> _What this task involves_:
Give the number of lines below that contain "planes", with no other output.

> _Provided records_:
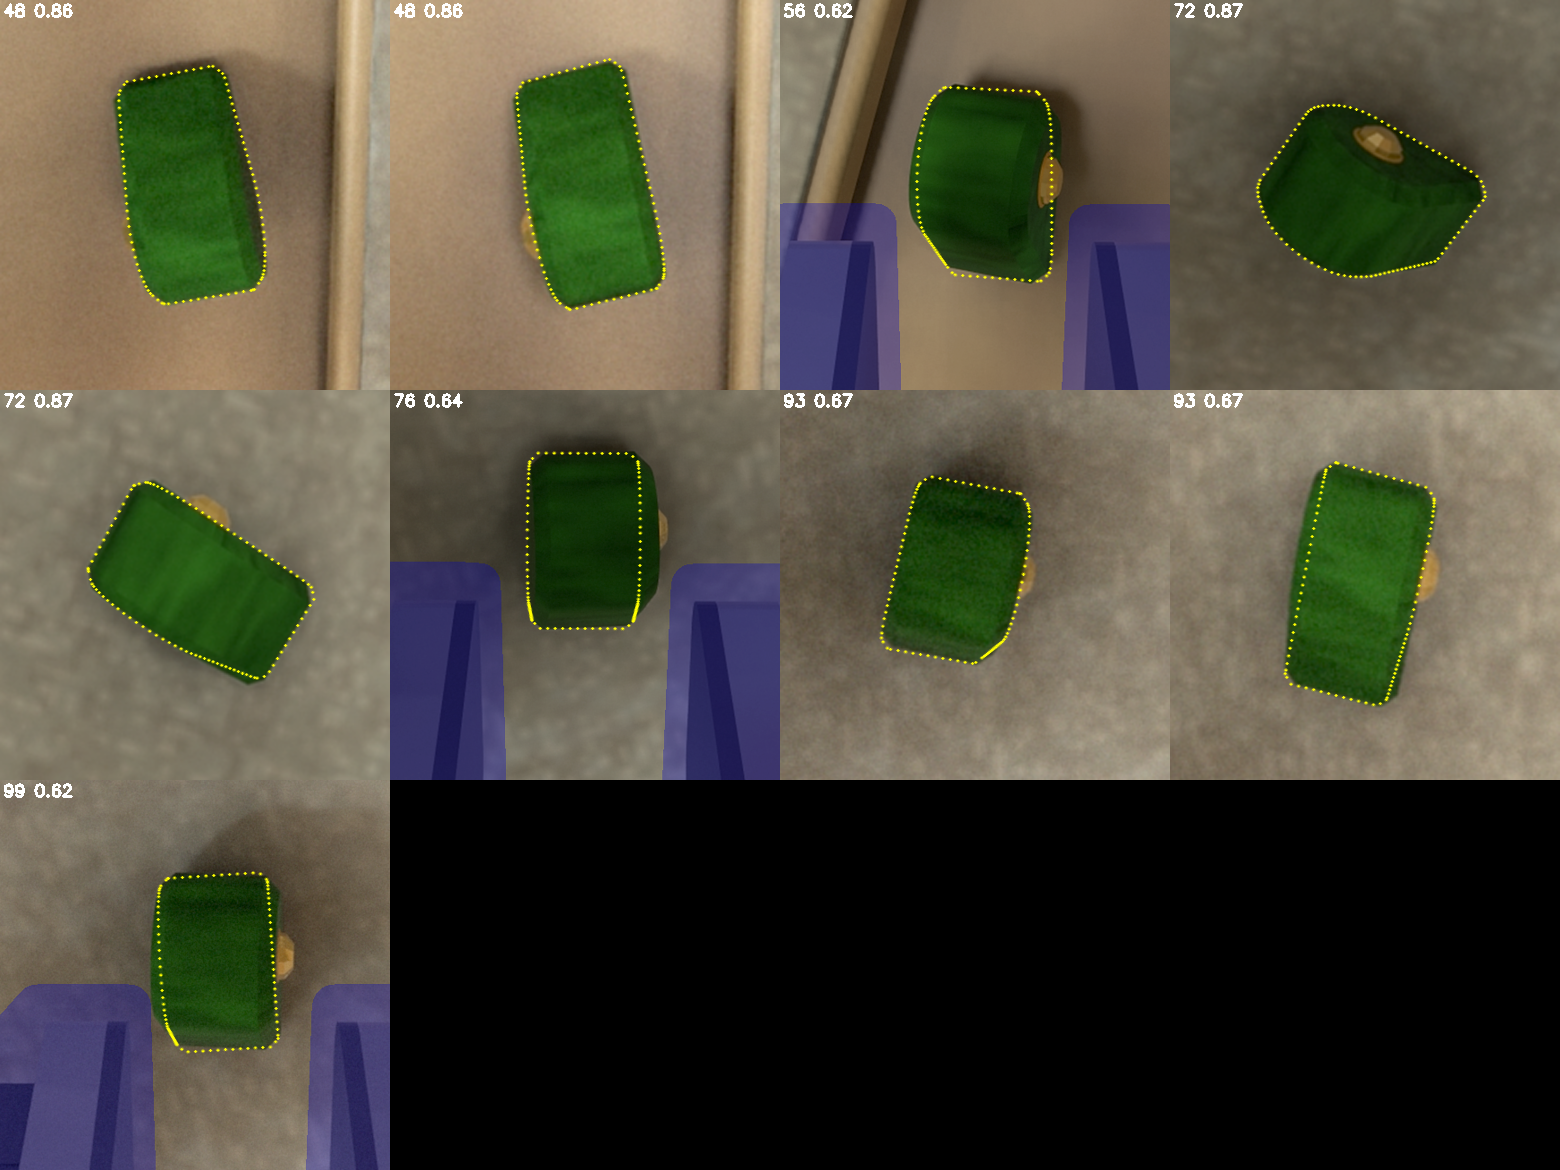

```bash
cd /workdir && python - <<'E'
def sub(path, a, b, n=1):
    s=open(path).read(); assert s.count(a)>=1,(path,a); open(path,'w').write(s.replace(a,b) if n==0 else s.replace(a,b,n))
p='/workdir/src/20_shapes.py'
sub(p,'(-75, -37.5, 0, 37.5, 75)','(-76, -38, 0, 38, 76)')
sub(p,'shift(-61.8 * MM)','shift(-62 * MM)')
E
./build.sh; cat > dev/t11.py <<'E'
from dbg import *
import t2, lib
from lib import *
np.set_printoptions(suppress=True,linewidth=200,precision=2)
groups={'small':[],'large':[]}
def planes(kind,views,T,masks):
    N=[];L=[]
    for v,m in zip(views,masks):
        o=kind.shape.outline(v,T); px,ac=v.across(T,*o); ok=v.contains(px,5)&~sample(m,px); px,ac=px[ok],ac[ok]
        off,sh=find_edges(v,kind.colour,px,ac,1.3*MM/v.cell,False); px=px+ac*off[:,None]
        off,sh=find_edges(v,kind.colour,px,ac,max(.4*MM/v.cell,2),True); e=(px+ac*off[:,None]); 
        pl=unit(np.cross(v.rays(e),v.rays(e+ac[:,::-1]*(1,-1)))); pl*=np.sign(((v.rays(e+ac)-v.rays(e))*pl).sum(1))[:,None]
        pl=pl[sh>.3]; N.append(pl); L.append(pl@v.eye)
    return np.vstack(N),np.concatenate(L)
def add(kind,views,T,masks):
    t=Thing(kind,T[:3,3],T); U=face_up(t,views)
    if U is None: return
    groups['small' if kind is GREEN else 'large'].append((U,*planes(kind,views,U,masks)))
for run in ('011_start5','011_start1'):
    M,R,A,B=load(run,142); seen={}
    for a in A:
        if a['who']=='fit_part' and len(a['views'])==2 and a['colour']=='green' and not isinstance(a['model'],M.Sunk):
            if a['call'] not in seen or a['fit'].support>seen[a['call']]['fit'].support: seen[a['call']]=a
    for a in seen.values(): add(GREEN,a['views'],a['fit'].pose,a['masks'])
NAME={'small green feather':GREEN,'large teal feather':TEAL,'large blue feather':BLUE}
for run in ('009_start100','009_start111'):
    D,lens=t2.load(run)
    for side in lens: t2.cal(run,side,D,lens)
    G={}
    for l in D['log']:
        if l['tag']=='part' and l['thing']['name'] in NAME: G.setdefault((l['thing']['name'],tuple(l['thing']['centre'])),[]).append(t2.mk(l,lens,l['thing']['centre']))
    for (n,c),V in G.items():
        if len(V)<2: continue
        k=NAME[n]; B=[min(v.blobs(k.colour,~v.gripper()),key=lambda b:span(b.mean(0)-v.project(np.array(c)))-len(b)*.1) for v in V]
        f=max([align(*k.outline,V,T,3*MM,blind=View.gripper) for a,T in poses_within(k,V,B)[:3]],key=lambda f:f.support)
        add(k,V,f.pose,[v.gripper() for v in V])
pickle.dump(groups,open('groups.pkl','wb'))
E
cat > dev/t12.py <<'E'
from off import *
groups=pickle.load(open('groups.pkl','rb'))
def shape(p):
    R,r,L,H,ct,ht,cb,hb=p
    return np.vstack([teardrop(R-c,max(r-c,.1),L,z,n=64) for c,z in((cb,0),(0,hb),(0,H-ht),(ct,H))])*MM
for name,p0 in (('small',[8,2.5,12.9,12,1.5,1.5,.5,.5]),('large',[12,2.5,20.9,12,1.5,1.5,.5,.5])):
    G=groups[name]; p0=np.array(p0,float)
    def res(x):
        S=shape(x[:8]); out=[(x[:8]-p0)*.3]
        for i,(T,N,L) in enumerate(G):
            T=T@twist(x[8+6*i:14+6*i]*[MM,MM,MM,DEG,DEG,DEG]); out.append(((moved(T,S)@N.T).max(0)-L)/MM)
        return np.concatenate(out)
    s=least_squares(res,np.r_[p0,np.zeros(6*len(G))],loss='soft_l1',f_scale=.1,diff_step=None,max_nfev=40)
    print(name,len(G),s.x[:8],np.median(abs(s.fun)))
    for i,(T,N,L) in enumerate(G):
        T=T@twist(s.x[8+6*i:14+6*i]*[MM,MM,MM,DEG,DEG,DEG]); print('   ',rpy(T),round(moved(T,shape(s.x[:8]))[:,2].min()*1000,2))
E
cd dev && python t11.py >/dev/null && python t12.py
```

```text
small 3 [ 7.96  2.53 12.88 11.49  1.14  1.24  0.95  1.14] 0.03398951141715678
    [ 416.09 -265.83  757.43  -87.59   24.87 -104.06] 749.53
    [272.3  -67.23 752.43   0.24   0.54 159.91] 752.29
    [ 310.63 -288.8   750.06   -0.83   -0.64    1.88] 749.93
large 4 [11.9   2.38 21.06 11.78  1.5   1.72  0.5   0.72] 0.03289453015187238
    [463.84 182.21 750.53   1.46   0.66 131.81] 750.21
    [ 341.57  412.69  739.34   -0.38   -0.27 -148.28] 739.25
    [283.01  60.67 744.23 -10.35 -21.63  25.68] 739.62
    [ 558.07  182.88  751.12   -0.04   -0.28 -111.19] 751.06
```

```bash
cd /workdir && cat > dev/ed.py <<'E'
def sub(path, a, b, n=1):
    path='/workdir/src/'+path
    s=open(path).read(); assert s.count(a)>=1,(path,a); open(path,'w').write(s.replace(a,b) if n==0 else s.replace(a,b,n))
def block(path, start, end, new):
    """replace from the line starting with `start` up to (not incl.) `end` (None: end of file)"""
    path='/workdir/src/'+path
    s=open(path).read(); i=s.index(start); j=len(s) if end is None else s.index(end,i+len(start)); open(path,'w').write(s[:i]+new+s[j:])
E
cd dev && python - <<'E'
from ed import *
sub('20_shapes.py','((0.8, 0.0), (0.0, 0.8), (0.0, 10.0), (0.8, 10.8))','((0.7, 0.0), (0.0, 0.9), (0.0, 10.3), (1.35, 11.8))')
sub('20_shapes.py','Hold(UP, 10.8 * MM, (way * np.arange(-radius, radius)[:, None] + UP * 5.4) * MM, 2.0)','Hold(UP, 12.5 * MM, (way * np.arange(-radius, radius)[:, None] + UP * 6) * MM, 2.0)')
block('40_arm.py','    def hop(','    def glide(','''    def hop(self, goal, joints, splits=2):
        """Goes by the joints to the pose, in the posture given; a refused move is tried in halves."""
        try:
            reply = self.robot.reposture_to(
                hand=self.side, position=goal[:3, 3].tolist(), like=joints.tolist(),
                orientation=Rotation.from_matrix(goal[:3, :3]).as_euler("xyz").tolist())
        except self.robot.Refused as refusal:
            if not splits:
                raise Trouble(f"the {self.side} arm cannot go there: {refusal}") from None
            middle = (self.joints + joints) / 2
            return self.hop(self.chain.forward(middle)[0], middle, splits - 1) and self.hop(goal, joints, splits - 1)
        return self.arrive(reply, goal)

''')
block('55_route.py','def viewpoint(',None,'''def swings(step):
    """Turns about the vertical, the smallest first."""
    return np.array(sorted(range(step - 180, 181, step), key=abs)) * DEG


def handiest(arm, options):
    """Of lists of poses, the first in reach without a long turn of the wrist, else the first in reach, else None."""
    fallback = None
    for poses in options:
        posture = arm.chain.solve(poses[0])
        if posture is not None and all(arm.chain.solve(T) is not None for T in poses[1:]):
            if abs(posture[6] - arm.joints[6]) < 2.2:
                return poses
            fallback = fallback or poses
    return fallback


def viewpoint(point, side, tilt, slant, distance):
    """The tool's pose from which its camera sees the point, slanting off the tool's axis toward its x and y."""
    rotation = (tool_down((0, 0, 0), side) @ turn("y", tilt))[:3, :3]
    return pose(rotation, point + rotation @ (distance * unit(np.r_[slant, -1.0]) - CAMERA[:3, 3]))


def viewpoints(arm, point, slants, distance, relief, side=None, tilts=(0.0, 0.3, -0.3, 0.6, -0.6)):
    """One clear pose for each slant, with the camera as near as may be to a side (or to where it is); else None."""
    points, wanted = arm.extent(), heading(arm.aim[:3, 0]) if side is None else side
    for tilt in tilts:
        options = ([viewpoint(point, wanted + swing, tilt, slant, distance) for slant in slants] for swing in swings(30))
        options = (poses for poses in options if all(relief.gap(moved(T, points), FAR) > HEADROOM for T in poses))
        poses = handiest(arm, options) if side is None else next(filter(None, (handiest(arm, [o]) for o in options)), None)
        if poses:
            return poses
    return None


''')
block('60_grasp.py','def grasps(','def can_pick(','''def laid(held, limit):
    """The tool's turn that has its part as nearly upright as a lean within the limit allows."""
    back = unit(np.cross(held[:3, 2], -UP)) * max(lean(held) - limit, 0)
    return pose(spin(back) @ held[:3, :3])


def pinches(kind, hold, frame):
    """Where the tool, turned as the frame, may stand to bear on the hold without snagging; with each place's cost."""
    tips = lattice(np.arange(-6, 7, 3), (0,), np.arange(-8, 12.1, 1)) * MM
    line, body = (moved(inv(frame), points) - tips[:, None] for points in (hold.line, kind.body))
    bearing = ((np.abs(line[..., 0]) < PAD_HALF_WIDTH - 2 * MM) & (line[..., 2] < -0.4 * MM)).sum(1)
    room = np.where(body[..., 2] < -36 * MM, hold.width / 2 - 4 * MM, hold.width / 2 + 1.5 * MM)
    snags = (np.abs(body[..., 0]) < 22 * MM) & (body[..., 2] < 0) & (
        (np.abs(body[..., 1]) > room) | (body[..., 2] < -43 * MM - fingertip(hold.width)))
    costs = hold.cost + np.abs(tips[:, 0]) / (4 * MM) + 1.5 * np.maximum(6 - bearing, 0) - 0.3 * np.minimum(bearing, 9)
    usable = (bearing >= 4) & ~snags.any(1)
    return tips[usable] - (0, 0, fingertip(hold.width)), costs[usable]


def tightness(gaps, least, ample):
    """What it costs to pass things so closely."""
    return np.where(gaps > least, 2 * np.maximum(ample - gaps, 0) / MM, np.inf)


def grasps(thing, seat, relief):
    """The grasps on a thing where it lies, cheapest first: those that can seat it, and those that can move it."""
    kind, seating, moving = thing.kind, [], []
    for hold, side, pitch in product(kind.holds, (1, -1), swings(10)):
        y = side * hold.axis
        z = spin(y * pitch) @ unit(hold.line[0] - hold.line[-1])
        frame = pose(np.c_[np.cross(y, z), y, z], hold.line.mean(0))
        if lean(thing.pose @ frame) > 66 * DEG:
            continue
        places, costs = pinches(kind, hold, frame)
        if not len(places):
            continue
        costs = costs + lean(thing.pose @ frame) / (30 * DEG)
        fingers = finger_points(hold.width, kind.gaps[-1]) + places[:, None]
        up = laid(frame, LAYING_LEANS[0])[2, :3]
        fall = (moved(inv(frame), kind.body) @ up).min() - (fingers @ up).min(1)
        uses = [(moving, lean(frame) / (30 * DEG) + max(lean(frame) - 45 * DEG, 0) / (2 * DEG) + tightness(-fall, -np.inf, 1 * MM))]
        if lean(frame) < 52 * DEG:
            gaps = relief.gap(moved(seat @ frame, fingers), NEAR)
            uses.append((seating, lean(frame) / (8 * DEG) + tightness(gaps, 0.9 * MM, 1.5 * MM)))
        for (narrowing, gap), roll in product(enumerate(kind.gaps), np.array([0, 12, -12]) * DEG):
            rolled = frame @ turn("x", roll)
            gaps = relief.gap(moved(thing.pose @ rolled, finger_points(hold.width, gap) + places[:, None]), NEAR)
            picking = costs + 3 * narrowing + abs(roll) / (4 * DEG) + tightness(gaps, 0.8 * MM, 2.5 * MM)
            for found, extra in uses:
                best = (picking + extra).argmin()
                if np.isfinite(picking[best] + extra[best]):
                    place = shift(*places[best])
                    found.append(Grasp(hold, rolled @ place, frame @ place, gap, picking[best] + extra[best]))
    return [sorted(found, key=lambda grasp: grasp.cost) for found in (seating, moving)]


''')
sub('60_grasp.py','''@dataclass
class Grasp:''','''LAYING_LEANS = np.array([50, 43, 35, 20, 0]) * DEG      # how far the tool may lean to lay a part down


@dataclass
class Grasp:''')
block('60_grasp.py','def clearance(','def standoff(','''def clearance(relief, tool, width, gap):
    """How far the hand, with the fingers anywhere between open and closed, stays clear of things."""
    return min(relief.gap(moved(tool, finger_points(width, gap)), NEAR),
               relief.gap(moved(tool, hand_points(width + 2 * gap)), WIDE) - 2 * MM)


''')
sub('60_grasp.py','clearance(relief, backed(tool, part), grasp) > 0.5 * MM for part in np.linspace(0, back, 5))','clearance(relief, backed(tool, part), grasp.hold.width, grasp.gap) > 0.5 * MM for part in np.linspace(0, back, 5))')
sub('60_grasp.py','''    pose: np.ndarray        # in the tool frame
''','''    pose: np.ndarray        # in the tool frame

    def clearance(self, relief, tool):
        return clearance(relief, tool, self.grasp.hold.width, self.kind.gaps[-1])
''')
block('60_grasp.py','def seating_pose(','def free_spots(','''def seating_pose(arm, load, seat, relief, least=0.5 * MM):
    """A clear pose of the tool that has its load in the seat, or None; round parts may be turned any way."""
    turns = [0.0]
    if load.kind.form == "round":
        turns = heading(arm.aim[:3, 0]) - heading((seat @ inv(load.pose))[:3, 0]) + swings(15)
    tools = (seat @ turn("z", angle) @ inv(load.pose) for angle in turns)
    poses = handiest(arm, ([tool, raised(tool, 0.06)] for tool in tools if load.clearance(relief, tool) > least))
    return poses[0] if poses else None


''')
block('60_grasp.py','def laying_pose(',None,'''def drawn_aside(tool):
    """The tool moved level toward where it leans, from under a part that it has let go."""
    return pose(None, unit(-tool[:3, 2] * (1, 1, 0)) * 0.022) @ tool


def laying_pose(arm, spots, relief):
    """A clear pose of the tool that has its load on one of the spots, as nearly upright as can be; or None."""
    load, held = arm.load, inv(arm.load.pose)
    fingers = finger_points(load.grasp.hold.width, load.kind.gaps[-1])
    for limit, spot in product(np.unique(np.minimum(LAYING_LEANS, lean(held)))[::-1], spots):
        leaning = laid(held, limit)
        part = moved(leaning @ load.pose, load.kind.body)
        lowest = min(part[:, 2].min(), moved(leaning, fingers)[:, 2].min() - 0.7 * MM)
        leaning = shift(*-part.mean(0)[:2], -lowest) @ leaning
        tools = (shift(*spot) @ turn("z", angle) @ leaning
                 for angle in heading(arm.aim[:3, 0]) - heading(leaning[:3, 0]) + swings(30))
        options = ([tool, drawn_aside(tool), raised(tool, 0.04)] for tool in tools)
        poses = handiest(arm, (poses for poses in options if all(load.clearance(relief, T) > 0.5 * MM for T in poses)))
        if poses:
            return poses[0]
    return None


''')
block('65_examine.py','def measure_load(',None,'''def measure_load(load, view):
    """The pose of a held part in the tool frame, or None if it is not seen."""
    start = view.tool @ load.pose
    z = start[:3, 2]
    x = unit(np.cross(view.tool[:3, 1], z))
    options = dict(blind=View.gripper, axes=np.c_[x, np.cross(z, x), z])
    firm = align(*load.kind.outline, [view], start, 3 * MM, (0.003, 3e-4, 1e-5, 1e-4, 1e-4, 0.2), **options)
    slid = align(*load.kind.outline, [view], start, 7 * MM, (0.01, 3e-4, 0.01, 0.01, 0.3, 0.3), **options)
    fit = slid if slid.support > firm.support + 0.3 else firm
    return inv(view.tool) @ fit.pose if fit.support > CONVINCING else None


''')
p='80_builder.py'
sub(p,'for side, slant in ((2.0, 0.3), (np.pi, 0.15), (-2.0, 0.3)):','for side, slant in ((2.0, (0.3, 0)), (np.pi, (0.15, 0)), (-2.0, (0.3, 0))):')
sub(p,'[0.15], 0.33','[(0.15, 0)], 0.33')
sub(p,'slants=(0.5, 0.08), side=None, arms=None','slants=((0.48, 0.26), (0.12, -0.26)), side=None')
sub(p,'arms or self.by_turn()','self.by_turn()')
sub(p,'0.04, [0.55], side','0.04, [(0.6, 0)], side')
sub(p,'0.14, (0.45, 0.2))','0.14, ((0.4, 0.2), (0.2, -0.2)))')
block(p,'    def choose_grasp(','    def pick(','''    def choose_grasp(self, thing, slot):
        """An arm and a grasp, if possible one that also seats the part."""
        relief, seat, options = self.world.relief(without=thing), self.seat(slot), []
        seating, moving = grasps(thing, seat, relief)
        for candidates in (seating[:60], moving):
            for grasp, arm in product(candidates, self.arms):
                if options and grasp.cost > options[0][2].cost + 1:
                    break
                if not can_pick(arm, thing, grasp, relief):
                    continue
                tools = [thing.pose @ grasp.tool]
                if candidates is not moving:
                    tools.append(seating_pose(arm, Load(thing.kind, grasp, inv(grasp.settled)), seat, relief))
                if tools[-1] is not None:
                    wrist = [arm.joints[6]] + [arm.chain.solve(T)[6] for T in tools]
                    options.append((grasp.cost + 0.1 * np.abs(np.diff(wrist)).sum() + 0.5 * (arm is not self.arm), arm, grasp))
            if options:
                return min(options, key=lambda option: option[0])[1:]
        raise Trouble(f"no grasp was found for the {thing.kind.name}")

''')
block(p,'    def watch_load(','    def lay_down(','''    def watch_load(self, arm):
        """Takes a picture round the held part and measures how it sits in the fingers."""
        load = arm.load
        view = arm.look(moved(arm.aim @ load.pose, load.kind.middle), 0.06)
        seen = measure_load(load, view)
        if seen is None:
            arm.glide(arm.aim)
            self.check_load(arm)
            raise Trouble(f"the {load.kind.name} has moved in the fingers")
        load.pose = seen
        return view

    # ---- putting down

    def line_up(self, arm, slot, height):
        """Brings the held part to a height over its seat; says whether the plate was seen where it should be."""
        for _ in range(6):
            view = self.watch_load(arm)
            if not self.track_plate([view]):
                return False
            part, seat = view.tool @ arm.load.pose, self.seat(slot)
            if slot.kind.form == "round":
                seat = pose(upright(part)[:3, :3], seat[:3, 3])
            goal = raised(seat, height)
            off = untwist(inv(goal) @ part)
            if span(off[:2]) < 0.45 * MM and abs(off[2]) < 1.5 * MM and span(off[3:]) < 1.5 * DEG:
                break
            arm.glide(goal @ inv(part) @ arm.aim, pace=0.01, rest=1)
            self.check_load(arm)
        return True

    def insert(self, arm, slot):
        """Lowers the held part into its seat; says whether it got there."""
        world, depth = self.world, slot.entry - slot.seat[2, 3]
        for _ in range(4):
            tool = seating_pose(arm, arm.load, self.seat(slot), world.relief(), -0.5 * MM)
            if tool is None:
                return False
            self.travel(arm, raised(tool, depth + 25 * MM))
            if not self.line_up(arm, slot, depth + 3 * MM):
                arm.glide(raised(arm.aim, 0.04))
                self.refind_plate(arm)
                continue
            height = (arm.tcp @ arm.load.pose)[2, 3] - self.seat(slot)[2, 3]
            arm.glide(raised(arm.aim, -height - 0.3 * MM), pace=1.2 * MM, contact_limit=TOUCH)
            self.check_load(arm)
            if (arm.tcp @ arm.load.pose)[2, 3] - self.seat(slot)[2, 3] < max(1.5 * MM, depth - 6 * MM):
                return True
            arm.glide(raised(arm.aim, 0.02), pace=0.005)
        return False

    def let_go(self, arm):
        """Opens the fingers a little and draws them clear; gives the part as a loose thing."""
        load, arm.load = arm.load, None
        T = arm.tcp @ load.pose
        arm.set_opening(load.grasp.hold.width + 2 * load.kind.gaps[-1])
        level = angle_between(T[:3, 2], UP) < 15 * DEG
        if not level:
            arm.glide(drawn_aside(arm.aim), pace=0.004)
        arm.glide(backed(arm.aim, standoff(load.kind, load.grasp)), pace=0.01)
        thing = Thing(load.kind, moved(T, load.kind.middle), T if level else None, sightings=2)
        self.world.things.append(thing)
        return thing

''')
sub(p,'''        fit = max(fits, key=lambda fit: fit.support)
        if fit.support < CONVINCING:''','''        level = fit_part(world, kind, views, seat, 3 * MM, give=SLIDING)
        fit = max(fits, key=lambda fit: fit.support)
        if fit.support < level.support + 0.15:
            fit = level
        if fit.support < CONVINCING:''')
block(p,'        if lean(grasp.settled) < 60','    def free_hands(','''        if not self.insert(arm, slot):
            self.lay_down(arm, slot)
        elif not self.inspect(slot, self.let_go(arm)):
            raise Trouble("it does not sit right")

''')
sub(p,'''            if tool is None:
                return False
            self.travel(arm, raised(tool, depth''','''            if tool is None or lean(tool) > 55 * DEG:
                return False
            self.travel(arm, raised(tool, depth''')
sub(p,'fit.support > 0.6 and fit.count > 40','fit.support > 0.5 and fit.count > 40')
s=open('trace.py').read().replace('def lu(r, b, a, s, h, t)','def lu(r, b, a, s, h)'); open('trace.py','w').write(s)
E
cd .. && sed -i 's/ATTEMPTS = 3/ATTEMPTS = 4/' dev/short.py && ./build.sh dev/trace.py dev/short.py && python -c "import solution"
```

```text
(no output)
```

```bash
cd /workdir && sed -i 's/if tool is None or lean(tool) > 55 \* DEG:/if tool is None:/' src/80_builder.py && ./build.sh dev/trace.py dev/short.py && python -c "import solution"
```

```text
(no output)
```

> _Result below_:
2